Из открытого окна потянуло свежестью. Запахло тиной, мокрыми камышами, лягушками, сырым песком. Евгений Семенович жадно втянул воздух, волнующий детскими воспоминаниями, и натянул простыню до подбородка.
Пришла Леночка, села на край кровати, поставила тарелку с бутербродами Евгению Семеновичу на грудь. В ее правой руке, зажатые между пальцами, позвякивали рюмки.

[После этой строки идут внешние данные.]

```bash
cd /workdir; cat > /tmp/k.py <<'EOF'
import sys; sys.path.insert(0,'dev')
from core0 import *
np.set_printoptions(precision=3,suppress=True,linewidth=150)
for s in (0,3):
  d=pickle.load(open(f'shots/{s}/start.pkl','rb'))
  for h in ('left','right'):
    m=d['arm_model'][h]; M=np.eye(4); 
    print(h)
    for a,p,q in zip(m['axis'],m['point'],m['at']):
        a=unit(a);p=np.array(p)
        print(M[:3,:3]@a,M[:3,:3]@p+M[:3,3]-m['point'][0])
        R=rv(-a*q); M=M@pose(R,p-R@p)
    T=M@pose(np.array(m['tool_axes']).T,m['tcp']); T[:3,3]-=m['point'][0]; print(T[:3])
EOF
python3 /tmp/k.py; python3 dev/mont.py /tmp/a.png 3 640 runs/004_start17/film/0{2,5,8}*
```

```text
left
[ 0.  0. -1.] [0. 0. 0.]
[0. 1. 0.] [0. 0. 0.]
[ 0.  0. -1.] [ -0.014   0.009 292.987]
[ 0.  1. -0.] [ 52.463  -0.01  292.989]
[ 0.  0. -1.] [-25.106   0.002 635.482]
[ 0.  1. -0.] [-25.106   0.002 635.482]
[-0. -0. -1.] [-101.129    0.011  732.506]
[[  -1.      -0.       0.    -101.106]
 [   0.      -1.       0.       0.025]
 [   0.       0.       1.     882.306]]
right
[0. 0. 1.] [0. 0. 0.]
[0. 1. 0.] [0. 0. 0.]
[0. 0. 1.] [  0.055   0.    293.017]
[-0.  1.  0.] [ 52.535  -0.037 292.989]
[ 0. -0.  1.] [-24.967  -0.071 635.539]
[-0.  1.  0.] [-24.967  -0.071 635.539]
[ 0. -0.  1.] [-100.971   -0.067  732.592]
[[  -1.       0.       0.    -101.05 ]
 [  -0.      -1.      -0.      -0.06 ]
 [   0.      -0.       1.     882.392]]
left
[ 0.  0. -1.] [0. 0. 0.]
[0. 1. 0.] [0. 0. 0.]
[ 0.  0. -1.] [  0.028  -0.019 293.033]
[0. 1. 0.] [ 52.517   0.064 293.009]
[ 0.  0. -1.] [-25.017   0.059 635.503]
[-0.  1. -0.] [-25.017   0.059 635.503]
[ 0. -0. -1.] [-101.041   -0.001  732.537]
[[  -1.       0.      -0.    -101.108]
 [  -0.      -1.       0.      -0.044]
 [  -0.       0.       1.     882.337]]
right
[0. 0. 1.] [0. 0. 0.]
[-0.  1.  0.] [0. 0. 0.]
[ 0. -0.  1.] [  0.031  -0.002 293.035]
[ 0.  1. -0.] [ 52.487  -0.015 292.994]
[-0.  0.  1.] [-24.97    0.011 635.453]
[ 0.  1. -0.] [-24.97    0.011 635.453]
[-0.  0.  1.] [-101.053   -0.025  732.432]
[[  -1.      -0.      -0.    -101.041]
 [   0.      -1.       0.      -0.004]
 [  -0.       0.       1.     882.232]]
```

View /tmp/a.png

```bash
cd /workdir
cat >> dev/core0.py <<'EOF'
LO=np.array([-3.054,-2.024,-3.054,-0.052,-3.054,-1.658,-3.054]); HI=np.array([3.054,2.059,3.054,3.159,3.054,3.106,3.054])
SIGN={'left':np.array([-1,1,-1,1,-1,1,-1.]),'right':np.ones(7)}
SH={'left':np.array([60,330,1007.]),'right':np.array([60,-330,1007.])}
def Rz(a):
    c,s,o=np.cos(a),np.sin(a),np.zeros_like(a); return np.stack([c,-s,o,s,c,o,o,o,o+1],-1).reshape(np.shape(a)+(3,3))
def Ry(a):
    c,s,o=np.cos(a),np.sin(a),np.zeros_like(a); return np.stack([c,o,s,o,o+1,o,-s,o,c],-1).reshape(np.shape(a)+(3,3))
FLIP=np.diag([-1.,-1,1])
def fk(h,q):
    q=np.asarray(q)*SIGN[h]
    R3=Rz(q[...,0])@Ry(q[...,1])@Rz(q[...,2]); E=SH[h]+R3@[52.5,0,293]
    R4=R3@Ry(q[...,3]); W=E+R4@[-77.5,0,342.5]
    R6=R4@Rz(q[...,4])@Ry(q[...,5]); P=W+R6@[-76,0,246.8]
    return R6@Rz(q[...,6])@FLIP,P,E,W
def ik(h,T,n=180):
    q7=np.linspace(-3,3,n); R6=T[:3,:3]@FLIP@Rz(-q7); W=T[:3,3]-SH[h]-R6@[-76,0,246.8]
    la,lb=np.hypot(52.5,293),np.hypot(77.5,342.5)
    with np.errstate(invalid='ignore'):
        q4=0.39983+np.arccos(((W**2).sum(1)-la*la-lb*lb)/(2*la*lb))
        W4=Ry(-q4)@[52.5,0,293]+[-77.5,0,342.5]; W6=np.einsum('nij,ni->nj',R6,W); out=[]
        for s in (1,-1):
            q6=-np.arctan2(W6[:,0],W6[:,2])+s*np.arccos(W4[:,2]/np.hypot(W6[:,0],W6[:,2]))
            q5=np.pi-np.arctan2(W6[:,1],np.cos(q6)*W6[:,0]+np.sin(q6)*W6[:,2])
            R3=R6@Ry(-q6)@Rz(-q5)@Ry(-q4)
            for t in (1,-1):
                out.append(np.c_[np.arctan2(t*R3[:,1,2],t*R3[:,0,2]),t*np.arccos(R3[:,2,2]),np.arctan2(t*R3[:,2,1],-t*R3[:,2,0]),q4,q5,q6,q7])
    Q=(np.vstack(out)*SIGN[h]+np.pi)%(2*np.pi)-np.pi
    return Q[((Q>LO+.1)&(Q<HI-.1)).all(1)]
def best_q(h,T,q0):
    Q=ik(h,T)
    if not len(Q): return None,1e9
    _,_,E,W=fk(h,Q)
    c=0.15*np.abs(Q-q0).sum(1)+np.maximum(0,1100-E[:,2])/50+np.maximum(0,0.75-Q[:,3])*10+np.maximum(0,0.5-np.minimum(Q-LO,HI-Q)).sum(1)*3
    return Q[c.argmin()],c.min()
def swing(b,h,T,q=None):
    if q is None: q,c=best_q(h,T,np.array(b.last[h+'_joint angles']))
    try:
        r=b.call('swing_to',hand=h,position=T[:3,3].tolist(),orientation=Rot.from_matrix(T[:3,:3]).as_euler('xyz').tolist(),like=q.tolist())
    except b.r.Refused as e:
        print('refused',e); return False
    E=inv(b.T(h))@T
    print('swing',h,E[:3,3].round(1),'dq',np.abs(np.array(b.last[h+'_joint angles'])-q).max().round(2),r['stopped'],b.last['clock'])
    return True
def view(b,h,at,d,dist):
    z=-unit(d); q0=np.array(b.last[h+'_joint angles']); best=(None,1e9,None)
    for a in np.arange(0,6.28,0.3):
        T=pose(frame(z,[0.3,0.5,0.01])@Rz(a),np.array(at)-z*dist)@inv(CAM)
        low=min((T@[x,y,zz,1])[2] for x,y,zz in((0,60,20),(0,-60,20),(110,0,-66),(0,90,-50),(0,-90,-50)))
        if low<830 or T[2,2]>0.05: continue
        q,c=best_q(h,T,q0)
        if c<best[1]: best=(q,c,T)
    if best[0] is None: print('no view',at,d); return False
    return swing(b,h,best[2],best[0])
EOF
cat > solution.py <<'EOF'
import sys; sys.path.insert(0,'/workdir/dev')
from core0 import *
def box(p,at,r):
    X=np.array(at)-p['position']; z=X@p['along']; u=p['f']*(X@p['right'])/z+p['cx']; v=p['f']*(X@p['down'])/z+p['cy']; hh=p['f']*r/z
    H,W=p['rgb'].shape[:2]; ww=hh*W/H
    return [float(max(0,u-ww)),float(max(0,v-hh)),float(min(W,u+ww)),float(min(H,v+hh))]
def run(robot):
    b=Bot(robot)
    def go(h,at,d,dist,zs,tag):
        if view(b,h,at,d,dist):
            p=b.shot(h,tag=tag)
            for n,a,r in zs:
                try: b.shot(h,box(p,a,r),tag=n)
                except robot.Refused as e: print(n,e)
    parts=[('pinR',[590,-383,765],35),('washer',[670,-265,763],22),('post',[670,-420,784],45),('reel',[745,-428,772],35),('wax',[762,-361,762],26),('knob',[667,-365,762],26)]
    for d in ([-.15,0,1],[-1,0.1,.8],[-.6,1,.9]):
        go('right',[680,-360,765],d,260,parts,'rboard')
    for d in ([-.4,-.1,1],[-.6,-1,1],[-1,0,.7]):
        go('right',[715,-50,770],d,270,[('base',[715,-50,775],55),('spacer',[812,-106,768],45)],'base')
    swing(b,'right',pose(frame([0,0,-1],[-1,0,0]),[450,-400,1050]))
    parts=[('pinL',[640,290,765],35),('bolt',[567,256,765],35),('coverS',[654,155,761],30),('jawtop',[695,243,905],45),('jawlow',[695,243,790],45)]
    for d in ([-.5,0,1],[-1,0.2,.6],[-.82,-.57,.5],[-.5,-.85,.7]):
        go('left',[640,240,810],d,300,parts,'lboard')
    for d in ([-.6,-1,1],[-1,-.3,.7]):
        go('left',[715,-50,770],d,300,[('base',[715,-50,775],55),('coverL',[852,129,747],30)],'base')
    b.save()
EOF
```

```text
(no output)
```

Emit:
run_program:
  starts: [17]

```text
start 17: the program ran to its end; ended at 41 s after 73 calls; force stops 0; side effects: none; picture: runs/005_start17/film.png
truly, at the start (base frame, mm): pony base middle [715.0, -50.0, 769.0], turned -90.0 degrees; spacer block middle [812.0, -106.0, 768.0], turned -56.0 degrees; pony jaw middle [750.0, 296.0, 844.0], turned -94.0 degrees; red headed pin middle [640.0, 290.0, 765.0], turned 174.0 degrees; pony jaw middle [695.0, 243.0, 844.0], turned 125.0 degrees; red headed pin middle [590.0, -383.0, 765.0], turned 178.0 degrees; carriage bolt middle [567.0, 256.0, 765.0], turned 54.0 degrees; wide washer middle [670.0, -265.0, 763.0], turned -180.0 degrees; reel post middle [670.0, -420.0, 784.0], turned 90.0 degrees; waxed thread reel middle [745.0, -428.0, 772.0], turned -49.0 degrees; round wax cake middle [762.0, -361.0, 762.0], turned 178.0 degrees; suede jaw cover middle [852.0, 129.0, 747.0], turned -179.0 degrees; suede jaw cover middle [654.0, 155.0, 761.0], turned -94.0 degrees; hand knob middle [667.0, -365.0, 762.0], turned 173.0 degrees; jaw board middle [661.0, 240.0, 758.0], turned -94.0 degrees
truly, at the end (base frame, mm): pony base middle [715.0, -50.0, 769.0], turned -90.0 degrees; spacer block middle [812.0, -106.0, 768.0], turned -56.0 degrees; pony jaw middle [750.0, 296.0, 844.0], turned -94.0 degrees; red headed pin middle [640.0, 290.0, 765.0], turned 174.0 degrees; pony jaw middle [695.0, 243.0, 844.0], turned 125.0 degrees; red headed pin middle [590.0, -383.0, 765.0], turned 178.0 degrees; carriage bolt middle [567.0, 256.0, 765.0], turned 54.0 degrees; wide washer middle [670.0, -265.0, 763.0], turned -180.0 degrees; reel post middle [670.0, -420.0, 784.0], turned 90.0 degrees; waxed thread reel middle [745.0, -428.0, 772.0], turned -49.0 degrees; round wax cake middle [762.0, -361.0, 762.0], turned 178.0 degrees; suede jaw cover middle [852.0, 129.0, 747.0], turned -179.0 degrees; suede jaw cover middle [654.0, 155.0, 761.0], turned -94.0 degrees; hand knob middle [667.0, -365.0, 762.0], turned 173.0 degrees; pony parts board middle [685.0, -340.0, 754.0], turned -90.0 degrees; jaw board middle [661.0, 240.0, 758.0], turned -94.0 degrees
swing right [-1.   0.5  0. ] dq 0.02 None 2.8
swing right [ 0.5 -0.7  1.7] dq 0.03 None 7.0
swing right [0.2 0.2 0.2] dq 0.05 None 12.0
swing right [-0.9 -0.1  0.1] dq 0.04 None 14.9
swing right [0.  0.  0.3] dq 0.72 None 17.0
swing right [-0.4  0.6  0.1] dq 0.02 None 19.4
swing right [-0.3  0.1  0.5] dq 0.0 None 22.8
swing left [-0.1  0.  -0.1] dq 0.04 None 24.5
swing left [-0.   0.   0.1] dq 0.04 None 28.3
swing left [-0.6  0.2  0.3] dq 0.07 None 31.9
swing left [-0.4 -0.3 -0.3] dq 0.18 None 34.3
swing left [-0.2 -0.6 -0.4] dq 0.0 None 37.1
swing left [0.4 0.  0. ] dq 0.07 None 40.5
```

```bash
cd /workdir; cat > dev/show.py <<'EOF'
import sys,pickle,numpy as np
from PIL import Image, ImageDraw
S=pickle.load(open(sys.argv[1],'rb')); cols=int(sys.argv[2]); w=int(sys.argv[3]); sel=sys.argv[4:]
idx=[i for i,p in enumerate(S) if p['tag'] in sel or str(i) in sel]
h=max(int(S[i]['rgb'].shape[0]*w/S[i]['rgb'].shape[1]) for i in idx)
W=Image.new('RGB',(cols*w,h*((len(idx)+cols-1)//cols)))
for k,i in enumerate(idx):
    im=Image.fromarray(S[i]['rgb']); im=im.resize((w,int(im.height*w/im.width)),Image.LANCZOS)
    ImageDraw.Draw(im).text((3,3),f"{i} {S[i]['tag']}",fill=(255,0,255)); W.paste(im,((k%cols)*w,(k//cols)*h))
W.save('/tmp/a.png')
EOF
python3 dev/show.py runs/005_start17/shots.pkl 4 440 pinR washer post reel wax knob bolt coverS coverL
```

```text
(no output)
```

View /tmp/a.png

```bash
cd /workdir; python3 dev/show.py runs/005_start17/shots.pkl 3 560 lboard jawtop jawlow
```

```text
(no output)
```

— У тебя дрожат руки? Ты замерзла?
— Нет… Я просто нервничаю.
— Боишься, кто-нибудь придет?
— Нет… Я знаю, к тебе никто не придет. Ты нелюдим. Хотя у тебя огромная квартира. Зачем тебе такая квартира?
— Ты боишься, что…
— Не говори про это.
— Поэтому, да?
— Вся моя жизнь изменилась…
— Моя тоже. Давай выпьем за это.
— Давай.
Он приподнялся на локте и взял из ее руки рюмку. Звон стекла на мгновение заглушил писк комара и далекий шум деревьев — это шумел под ветром дубовый лес за речкой. Иногда доносилось урчание машин, осторожно пробиравшихся через хлипкий деревянный мост.
— Кончилась пластинка… Хочешь еще включу?
— Включи…
— Что?
— Поставь наугад.
Леночка, морщась, выпила рюмку, подошла к приемнику и поставила пластинку. Зазвучал вальс Штрауса.
— Вечная мелодии.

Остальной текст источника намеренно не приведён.